This article was originally published on May 8, 2023; it was updated on June 5, 2023.

Decision fatigue doesn’t just affect your clients during that meeting where you asked them to make too many decisions. It also affects the success of all your following meetings, and hits your bottom line by making your projects less profitable.

Think about it. When your clients feel overwhelmed, even if they make choices, they are likely to go home and second-guess their choices. Now, not only do they have less trust in the process (affecting future meetings) but you have to spend more time on the same decisions, eating into your profit.

But there is a way you can reduce client overwhelm, build decision-making momentum, and keep your projects on track and profitable!

Want to know how? (of course you do, you smart cookie!)

It’s called “grouping” and it’s awesome!

What is it?

Grouping is when you present “complete ensembles,” kind of like a personal stylist.

Instead of presenting just a top or just a pair of pants, a stylist puts an outfit together so you can see the elements in context. And that context is important if your client wouldn’t normally be caught dead in, for example, leather pants.

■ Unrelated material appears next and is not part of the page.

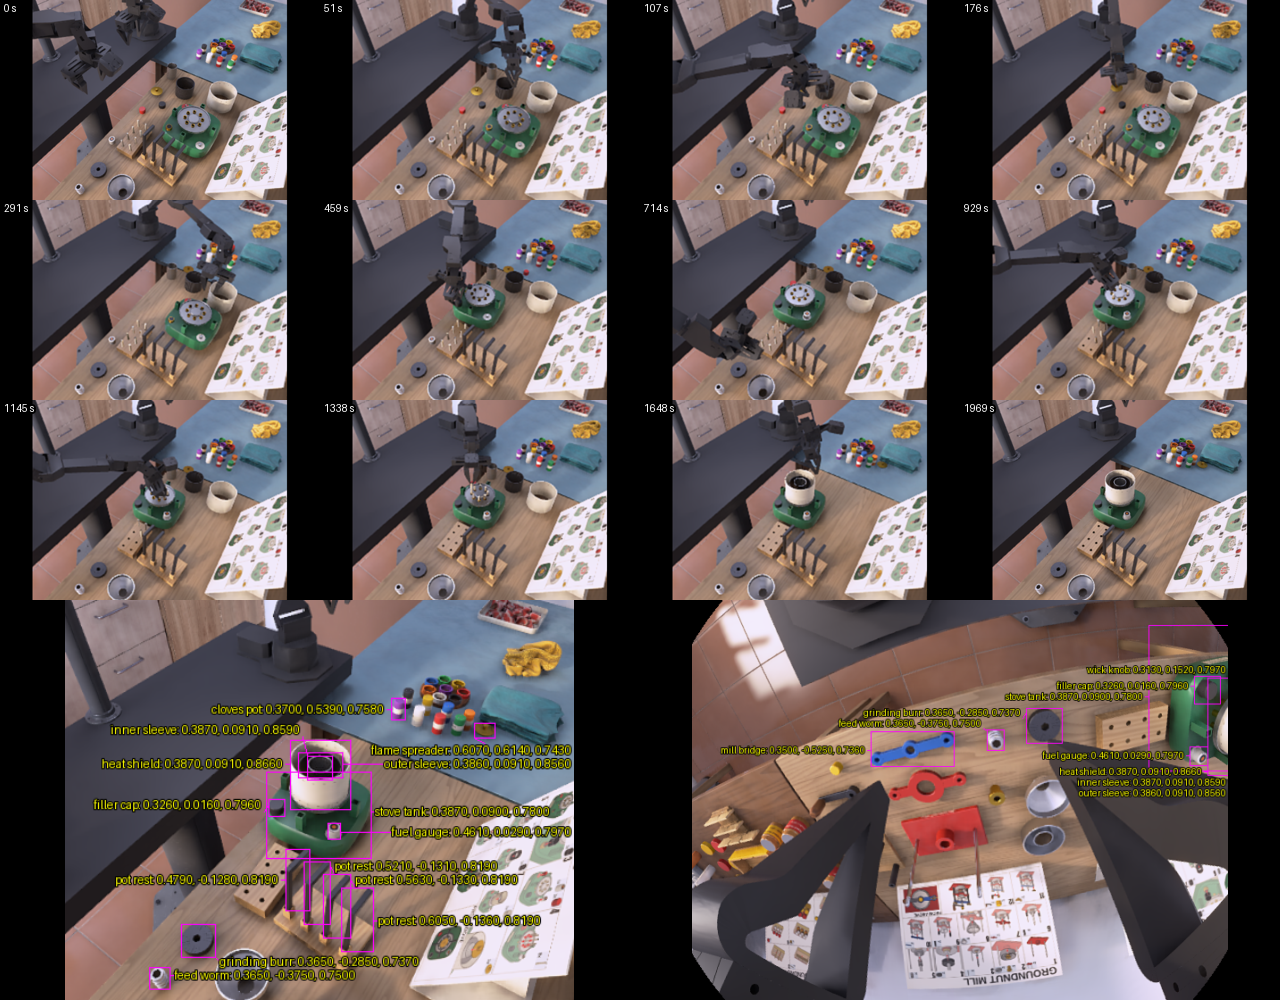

In design, instead of presenting a bunch of unrelated options, like: “Which tile do you like?” “Which paint color do you like?” “Which light fixture do you like?” “Which shower head do you like?” etc… you group all the options for each design concept into one “outfit”. This is especially important if you want your clients to take a risk on a really cool design feature – your equivalent of the “leather pants” of interior design.

Why is it important?

Decision-fatigue is real. It sets in when we’ve made “too many decisions” and our brains just can’t make any more choices.

When decision-fatigue will set in depends on lots of factors. When was the last time your client ate? Did they sleep well? What’s going on in their personal or professional lives? Did they just make a bunch of decisions about something before coming to your design meeting to make even more decisions?

Obviously you have very little control over most of the above, but the thing you can control as a designer is how you present your information.

And if you do it in a way that reduces the number of decisions your clients have to make then you’ll get more decisions made in a shorter amount of time, meaning you’ll have happier clients and more profitable projects!

How do we do it at Seriously Happy Homes?

The way we do it at Seriously Happy Homes is to develop three design options (two if it’s for a furnishings plan) as “complete outfits,” always based on our client’s inspiration images.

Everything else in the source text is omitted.